Untreated meniscal tears, including macerated tissue tearing, has been reported to be a known risk factor for the development of arthritis over a 2-1/2 year time, with an almost 5 times increased risk of arthritis. In addition, a total meniscectomy increases the risk of arthritis by 14 times at 21 years postoperation and a partial meniscectomy increases the risk of arthritis by 4 times 16 years after surgery.
It is also known that patients who have a meniscectomy have gait mechanics that are altered because of the lack of meniscal support. Patients who have undergone partial medial meniscectomies have been reported to have increases in external rotation in walking which can overload the cartilage. These small increases in rotation may result in the thinner cartilage, which is not adapted to receiving as much force, being the main source of joint loading over time and could lead to the further progression of arthritis in these patients. In addition to these structural changes after a meniscectomy, knee motion also is consistently decreased in operative versus contralateral limbs. Thus, early physical therapy to restore motion is an important portion of the patient’s postoperative rehabilitation. In addition, it is important to recognize that the small alterations and joint kinematics can over time have large effects on the cartilage and lead to arthritis.
It is assumed that in addition to loss of mechanical function and shock absorption from the meniscus tear, inflammation develops in the joint after an injury. The inflammatory response often will set off cytokines, specifically interleukin-1 and tumor necrosis factor alpha (TNF –alpha), which can lead to the development of cartilage wear and breakdown. In addition to meniscal damage after traumatic injury, it is known that obesity or aging (or both), can also result in increased inflammatory cytokines in the knee joint over time. Thus, a means to slow down this increased systemic inflammation should be indicated.

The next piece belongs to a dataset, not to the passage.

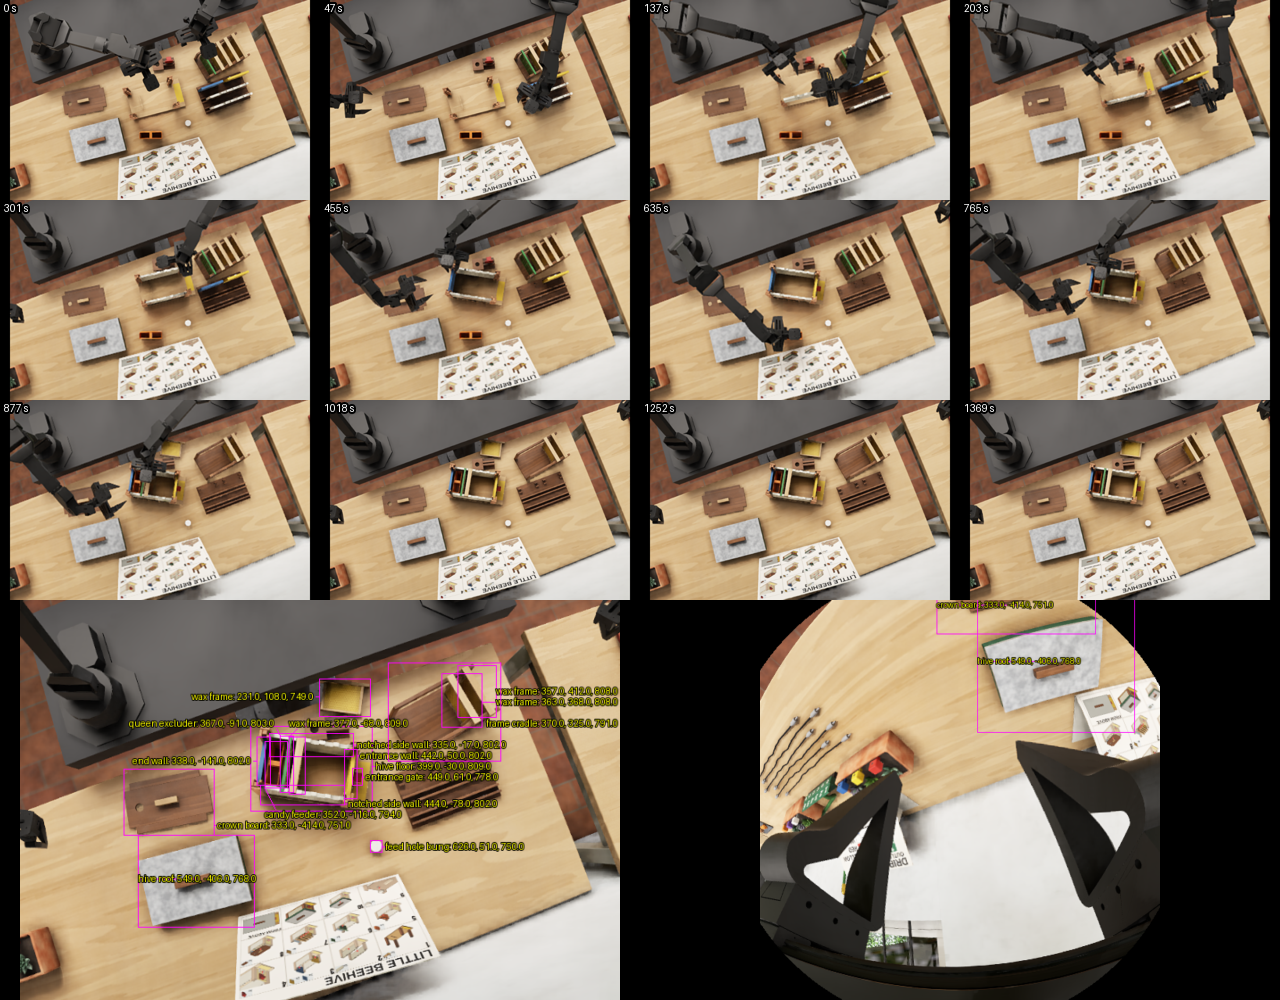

In addition to the local effects on the cartilage of inflammatory cytokines causing cartilage wear, it is also important to recognize that the acute inflammation can lead to increased pain. Pain can also result in modification of the patient’s gait, which can change the load pattern and lead to further cartilage wear. In addition, it is well recognized that a patient with a varus knee alignment will have greater medial cartilage overload and the same is true for the valgus aligned knee having more lateral cartilage overload after a meniscus resection in the same (ipsilateral) compartment. Thus, losing the meniscus and the affected compartment when one has a joint malalignment will cause the cartilage to wear out even faster over time. It is important to recognize it is not just a surgical meniscectomy that can cause these changes. Meniscal damage without a meniscectomy can still lead to significant changes in the location and amount of load the articular cartilage which can lead to arthritis. Thus, it is important to judge if a patient has pain, which can lead to changes in gait mechanics and muscle strength, as an important indication to proceed with a meniscectomy to slow down the progression of arthritis, even if it is a degenerative tear.